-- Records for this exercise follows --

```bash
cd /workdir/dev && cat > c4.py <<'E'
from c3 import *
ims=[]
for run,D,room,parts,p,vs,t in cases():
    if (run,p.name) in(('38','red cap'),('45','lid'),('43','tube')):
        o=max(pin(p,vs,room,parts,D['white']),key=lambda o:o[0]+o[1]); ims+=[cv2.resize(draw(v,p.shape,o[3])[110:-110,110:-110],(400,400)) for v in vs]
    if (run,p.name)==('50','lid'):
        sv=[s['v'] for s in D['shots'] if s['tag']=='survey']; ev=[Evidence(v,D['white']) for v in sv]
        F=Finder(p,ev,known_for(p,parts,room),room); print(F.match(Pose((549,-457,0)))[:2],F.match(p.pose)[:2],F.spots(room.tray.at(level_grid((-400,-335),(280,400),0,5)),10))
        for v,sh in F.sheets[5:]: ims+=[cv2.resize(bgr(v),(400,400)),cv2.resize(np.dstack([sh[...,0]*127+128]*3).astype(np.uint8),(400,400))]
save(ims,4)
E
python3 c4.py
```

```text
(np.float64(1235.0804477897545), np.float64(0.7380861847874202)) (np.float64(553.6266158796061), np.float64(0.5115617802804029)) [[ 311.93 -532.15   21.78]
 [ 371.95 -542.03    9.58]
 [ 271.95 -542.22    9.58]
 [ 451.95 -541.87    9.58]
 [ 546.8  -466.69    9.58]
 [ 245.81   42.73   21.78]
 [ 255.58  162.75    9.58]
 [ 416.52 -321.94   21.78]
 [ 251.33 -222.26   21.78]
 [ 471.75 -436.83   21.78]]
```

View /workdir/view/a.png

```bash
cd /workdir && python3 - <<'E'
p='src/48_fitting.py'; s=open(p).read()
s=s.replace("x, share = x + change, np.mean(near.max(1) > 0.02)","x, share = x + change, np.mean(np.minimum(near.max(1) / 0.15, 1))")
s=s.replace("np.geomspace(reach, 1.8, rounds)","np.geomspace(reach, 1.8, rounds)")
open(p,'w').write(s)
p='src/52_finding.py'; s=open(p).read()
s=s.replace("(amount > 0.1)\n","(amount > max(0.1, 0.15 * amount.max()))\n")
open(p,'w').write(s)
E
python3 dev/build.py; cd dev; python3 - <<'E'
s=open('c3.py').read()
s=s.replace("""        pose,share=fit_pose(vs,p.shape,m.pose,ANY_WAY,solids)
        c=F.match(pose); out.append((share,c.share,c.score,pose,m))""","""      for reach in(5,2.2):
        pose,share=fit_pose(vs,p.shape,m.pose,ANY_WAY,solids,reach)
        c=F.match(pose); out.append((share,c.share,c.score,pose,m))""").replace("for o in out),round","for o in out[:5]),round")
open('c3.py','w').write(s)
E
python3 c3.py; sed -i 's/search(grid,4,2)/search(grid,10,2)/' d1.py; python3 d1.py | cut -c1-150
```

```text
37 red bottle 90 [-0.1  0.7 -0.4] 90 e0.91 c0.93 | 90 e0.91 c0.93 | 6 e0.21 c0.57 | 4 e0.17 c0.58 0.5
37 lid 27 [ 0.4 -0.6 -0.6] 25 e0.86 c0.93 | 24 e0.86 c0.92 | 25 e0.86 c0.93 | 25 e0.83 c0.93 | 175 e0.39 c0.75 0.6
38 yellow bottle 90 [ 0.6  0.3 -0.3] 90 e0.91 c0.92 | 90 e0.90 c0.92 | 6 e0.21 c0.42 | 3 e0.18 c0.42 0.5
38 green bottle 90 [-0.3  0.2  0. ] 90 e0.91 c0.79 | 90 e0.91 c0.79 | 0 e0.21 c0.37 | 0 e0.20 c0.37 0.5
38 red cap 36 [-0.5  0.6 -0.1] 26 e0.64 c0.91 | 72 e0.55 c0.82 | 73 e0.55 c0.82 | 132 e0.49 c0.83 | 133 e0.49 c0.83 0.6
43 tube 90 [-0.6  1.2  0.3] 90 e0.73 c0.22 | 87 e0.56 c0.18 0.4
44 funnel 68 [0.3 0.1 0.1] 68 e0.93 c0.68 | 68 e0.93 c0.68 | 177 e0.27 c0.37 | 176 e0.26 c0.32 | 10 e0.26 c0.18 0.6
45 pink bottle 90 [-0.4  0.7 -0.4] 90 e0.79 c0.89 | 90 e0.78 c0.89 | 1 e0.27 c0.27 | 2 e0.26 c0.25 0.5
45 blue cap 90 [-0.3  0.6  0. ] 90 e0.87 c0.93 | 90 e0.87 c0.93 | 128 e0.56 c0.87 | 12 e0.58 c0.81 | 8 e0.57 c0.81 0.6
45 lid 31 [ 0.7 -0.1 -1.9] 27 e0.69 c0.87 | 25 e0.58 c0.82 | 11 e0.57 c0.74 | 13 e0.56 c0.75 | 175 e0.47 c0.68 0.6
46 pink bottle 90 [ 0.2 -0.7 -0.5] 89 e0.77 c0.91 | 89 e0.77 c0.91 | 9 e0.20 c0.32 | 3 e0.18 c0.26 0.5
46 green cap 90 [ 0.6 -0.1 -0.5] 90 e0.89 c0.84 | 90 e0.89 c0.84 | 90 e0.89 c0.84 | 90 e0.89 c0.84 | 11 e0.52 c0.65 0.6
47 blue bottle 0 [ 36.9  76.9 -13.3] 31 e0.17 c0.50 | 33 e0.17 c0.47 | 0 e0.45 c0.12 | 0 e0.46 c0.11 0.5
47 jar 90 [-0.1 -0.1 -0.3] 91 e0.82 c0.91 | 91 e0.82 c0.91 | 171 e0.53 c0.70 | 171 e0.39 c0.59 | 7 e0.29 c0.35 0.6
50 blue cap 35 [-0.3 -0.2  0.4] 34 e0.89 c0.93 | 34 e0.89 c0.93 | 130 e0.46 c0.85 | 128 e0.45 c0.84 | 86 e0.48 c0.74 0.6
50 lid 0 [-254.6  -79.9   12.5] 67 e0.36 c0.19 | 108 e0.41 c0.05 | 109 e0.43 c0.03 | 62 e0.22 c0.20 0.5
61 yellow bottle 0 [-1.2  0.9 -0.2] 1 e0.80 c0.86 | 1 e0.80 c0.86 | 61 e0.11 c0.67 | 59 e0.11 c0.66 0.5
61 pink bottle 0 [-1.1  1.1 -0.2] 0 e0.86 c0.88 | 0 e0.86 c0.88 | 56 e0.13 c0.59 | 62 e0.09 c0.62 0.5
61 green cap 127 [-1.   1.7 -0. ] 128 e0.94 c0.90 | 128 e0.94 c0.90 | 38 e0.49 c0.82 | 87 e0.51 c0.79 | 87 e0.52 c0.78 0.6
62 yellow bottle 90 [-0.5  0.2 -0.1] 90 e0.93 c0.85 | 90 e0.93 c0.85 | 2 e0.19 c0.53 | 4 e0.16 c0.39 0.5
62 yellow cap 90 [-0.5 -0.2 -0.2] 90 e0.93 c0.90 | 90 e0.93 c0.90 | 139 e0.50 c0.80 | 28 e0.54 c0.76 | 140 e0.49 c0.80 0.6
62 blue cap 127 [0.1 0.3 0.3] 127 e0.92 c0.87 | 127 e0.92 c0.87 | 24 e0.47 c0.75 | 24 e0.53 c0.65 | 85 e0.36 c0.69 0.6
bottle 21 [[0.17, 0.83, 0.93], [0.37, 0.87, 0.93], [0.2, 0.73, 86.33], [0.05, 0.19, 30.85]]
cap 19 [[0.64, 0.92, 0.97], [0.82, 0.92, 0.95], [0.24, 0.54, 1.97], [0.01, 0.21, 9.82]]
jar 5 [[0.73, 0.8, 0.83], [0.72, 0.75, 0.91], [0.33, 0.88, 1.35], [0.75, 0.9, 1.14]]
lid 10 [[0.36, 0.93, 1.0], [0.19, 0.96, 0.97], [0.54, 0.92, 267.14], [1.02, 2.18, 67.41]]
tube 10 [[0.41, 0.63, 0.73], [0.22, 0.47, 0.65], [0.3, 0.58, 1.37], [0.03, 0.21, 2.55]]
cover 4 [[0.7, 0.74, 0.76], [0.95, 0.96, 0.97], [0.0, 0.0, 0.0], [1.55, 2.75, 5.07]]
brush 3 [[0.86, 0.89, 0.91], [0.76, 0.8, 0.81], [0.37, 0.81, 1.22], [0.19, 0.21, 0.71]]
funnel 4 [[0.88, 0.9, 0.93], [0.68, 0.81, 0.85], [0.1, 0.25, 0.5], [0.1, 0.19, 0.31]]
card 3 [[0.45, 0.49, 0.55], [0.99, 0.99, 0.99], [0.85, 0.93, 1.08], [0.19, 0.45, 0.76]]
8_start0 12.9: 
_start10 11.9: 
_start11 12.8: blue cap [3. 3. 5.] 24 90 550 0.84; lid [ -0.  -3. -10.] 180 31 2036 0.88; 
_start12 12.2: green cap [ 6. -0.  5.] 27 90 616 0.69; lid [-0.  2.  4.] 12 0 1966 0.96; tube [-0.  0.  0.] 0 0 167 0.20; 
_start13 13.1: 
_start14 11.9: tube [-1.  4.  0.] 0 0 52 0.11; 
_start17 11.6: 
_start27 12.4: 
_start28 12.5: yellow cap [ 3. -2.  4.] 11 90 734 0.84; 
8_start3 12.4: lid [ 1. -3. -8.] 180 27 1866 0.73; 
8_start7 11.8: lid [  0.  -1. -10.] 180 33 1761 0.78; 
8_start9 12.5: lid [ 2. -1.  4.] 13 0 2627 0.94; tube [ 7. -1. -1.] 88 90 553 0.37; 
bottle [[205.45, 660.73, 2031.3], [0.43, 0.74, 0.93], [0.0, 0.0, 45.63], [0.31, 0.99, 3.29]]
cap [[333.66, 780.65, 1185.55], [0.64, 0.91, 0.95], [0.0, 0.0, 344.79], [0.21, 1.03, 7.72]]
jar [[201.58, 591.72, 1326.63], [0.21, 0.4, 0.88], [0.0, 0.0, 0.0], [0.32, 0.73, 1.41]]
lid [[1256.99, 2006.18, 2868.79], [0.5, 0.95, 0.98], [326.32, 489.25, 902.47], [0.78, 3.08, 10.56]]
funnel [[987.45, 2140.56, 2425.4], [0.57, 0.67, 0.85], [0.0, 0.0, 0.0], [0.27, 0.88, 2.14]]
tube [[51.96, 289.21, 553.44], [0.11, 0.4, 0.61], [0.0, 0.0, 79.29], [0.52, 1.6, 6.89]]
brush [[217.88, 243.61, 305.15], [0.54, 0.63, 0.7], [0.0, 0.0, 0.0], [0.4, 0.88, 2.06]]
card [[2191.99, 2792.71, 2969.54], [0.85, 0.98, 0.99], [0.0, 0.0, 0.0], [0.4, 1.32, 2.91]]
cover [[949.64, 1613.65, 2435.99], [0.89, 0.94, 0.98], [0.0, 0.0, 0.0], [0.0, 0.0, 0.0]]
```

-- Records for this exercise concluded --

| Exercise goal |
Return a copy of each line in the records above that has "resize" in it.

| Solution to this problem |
        o=max(pin(p,vs,room,parts,D['white']),key=lambda o:o[0]+o[1]); ims+=[cv2.resize(draw(v,p.shape,o[3])[110:-110,110:-110],(400,400)) for v in vs]
        for v,sh in F.sheets[5:]: ims+=[cv2.resize(bgr(v),(400,400)),cv2.resize(np.dstack([sh[...,0]*127+128]*3).astype(np.uint8),(400,400))]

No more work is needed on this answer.